Lunar Exploration Orbiter
- Names: LEO
- Operator: German Aerospace Center
- Mission duration: 4 years (proposed)

Spacecraft properties
- Launch mass: ~650 kg (1,430 lb) including sub satellite

Start of mission
- Launch date: 2012 (proposed)

Orbital parameters
- Reference system: Selenocentric
- Periselene altitude: 50 km (31 mi)
- Epoch: planned

= LEO (spacecraft) =

Proposed German Moon mission

LEO (Lunarer Erkundungsorbiter; English: Lunar Exploration Orbiter) was the name of a proposed German mission to the Moon, announced by the German Aerospace Center (DLR) Director Walter Doellinger on March 2, 2007. Because the necessary funding for 2009 was diverted elsewhere, the start of the project was delayed indefinitely.

Precise characteristics of the mission were announced in early 2008, and estimated costs were projected to be ca. €350 million (~$514 million) over five years. The mission would involve a lunar orbiter that DLR intended to build and launch in 2012 to map the lunar surface. It would be the first German mission to the Moon and the first European mission to the Moon since SMART-1.

Numerous leading German planetologists, among them Gerhard Neukum, Ralf Jaumann and Tilman Spohn, have condemned the indefinite postponement and argue for resuming the LEO-project.

==Design==
The main satellite will weigh about 500 kilograms and is accompanied by a small sub-satellite, which weighs about 150 kilograms. The intended orbital altitude is about 50 km.
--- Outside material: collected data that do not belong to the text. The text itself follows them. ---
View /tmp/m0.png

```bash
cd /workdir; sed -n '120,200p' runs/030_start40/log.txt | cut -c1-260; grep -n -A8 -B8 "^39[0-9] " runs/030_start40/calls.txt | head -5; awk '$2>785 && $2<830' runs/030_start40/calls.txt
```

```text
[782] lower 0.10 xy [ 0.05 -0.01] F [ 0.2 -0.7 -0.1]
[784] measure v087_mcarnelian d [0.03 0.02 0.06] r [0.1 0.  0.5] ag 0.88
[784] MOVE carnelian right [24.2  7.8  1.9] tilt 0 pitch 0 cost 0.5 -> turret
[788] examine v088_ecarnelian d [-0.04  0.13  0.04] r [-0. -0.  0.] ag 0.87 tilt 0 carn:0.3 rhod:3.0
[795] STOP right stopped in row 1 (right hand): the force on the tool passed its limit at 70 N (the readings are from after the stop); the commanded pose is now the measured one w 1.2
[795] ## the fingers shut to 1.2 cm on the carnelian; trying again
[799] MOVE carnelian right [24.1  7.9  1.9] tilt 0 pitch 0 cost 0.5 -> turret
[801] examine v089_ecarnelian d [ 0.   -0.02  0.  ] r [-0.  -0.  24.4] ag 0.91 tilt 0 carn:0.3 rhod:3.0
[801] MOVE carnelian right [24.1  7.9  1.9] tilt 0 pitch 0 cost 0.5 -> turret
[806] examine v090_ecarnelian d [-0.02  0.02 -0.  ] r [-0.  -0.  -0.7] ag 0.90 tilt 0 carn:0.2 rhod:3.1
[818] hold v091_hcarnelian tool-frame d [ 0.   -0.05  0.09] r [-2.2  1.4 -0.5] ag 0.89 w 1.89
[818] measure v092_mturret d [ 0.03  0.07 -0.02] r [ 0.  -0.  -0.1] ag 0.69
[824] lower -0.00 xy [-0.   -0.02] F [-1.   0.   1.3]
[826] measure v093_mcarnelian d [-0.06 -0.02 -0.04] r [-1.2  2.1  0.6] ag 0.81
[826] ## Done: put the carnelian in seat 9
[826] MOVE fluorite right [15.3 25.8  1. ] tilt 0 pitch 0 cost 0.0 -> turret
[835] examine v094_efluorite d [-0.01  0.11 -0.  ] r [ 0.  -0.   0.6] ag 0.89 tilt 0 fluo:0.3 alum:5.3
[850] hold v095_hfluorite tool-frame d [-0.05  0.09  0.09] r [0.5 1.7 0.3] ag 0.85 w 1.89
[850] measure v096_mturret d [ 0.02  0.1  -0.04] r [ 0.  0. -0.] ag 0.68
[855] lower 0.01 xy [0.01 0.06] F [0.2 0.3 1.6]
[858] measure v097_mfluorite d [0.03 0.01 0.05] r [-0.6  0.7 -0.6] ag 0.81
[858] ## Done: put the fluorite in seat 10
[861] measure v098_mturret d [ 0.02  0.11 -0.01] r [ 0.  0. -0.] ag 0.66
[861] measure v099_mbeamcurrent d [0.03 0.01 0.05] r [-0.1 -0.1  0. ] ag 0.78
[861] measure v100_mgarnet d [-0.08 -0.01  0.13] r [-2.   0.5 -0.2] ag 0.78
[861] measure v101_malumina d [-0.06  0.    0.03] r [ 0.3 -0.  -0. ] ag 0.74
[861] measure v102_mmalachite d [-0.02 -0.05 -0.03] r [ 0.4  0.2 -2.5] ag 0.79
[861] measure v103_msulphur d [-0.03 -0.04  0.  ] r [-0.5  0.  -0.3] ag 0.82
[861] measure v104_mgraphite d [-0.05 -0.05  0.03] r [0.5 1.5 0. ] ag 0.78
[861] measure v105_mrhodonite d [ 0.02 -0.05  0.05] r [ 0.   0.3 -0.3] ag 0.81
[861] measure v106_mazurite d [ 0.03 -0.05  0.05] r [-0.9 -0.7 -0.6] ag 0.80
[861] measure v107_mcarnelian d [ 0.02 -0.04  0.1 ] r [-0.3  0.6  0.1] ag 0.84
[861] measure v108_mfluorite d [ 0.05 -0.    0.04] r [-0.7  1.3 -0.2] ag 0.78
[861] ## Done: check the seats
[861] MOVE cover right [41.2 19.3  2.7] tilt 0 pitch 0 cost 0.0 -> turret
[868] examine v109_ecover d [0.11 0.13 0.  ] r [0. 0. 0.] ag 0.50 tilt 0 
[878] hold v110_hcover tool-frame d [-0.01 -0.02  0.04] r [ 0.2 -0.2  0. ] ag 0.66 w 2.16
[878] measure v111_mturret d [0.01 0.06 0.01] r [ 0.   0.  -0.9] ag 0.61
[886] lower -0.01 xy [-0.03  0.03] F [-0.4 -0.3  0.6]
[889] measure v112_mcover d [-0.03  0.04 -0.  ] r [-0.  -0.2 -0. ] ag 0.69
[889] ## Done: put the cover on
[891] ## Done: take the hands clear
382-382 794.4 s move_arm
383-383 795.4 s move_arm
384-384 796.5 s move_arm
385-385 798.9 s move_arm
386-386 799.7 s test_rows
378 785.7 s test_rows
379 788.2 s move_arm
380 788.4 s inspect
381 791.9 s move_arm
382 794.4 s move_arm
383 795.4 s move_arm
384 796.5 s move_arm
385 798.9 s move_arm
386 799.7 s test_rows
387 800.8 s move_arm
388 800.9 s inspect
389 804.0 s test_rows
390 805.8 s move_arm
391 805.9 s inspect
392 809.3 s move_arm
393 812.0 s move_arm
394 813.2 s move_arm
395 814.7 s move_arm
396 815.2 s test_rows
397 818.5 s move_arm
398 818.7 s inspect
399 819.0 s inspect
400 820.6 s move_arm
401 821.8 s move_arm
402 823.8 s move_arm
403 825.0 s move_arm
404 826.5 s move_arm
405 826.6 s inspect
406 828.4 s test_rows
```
Planned experiments included measurements of lunar gravitational and magnetic fields. The main satellite would have also carried a microwave radar to probe beneath the lunar surface up to a depth of a few hundred meters. At maximum depth the radar would be able to resolve structures up to two meters.

==Science objectives==
The duration of the mission around the moon will be four years, during which the charting of the entire lunar surface would take place. The survey is to be three-dimensional and in colour with one aim being to provide indications of significant geological formations that could later be of interest for drilling.

The probe was also intended to investigate the moon's magnetic and gravity fields, look for water, and analyse the mineral composition of its surface through a number of means, including photography, radar sensors and spectral analysis.